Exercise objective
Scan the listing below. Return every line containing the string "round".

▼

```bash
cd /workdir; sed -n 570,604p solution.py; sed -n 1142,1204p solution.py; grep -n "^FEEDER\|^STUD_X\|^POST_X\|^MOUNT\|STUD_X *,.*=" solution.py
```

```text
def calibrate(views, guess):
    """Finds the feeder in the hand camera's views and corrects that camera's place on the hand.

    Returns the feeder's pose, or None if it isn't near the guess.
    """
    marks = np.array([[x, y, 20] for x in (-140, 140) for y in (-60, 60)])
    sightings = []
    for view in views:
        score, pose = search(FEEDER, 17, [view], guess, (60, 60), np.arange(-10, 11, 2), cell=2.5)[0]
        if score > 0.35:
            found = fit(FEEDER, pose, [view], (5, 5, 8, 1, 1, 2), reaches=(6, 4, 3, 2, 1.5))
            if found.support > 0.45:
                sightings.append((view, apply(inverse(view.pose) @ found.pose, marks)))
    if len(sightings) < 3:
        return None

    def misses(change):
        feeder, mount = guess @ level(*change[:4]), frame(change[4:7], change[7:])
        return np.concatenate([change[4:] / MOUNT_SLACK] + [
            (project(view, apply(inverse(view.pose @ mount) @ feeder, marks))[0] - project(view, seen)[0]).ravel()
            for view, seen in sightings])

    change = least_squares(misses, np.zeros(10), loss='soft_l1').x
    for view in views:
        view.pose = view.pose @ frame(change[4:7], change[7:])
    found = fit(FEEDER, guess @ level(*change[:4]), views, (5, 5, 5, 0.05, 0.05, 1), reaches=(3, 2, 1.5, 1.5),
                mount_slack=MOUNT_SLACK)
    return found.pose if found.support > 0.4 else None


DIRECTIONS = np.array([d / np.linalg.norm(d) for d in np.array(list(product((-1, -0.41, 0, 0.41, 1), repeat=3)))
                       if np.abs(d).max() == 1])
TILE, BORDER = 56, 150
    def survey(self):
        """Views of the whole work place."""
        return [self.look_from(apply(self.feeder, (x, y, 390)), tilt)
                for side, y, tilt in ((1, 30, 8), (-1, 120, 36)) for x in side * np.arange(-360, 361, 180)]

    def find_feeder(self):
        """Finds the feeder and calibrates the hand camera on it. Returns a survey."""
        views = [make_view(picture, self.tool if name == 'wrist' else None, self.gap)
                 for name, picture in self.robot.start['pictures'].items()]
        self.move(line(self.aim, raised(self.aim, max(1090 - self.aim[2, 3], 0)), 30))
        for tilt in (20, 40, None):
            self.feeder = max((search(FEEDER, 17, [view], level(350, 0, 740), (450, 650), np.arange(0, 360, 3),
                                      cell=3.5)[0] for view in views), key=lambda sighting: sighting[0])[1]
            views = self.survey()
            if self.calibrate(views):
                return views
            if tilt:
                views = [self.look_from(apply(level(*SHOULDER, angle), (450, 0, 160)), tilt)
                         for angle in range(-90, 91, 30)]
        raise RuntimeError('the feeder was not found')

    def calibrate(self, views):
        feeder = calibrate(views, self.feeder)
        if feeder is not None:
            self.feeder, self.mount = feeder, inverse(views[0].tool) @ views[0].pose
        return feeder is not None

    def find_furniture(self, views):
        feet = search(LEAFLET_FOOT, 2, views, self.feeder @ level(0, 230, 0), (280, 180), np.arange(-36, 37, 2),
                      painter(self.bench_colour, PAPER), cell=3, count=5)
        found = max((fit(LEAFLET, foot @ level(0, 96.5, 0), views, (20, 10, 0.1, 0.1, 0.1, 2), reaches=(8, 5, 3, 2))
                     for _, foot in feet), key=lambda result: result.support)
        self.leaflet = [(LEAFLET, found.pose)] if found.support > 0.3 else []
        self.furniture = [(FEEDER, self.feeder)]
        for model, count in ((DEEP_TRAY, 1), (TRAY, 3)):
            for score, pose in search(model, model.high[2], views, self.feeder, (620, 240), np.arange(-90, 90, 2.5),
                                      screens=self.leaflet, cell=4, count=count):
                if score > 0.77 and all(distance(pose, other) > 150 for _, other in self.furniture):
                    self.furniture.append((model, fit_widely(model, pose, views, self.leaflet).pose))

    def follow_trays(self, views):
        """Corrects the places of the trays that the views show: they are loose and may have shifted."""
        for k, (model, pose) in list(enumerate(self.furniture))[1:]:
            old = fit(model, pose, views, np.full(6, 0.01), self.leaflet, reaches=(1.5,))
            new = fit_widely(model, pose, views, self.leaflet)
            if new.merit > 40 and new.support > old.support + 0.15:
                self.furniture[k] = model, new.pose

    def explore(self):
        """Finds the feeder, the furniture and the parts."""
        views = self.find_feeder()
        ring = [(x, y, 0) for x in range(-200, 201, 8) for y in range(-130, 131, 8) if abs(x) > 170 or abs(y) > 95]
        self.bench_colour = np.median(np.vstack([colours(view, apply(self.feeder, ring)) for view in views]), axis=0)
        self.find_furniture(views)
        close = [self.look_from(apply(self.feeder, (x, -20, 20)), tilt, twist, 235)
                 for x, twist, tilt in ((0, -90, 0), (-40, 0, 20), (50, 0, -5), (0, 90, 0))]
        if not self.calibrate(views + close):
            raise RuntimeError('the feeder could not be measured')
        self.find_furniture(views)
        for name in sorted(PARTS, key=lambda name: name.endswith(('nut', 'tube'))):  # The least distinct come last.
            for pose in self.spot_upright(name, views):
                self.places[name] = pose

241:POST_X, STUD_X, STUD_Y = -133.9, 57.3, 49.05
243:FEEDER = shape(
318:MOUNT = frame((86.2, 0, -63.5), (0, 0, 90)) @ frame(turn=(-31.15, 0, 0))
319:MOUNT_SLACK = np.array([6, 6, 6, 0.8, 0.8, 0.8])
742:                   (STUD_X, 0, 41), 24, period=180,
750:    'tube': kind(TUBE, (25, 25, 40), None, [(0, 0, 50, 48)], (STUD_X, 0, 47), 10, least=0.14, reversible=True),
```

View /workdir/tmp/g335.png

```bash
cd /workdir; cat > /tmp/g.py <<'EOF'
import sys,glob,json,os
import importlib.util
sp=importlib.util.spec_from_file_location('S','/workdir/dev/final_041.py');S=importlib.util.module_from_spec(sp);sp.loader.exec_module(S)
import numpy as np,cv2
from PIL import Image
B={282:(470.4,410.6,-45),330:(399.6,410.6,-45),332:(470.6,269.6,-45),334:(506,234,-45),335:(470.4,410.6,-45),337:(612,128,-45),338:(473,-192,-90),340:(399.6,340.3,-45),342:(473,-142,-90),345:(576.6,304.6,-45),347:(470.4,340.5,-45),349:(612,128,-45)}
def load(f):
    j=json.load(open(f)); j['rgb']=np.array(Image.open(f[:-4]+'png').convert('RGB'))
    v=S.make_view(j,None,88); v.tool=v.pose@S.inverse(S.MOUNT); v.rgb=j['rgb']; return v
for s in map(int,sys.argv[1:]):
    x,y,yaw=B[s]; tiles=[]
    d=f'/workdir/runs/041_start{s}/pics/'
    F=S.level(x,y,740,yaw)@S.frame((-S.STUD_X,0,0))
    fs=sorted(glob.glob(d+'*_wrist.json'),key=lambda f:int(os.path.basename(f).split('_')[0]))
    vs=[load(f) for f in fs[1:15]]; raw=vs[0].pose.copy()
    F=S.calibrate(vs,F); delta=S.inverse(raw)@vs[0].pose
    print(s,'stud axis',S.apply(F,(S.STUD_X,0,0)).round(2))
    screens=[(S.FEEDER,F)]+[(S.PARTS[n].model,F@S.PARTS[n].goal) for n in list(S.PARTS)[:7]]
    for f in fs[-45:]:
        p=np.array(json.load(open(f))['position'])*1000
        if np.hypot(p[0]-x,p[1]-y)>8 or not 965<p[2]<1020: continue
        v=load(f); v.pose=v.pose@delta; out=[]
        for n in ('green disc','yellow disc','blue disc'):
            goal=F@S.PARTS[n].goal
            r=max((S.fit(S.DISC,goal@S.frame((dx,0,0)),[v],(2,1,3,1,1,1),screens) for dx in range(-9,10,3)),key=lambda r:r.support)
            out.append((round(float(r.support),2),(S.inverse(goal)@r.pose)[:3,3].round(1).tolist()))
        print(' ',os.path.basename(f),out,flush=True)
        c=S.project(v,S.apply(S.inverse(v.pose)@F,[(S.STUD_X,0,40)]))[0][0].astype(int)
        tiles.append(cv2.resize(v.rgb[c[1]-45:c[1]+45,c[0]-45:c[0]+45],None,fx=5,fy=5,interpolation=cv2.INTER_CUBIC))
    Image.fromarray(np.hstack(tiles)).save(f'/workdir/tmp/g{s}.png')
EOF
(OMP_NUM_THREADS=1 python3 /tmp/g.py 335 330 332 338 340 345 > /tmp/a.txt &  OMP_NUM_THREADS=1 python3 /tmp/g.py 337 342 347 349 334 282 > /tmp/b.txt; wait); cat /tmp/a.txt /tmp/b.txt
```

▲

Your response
    print(s,'stud axis',S.apply(F,(S.STUD_X,0,0)).round(2))
            out.append((round(float(r.support),2),(S.inverse(goal)@r.pose)[:3,3].round(1).tolist()))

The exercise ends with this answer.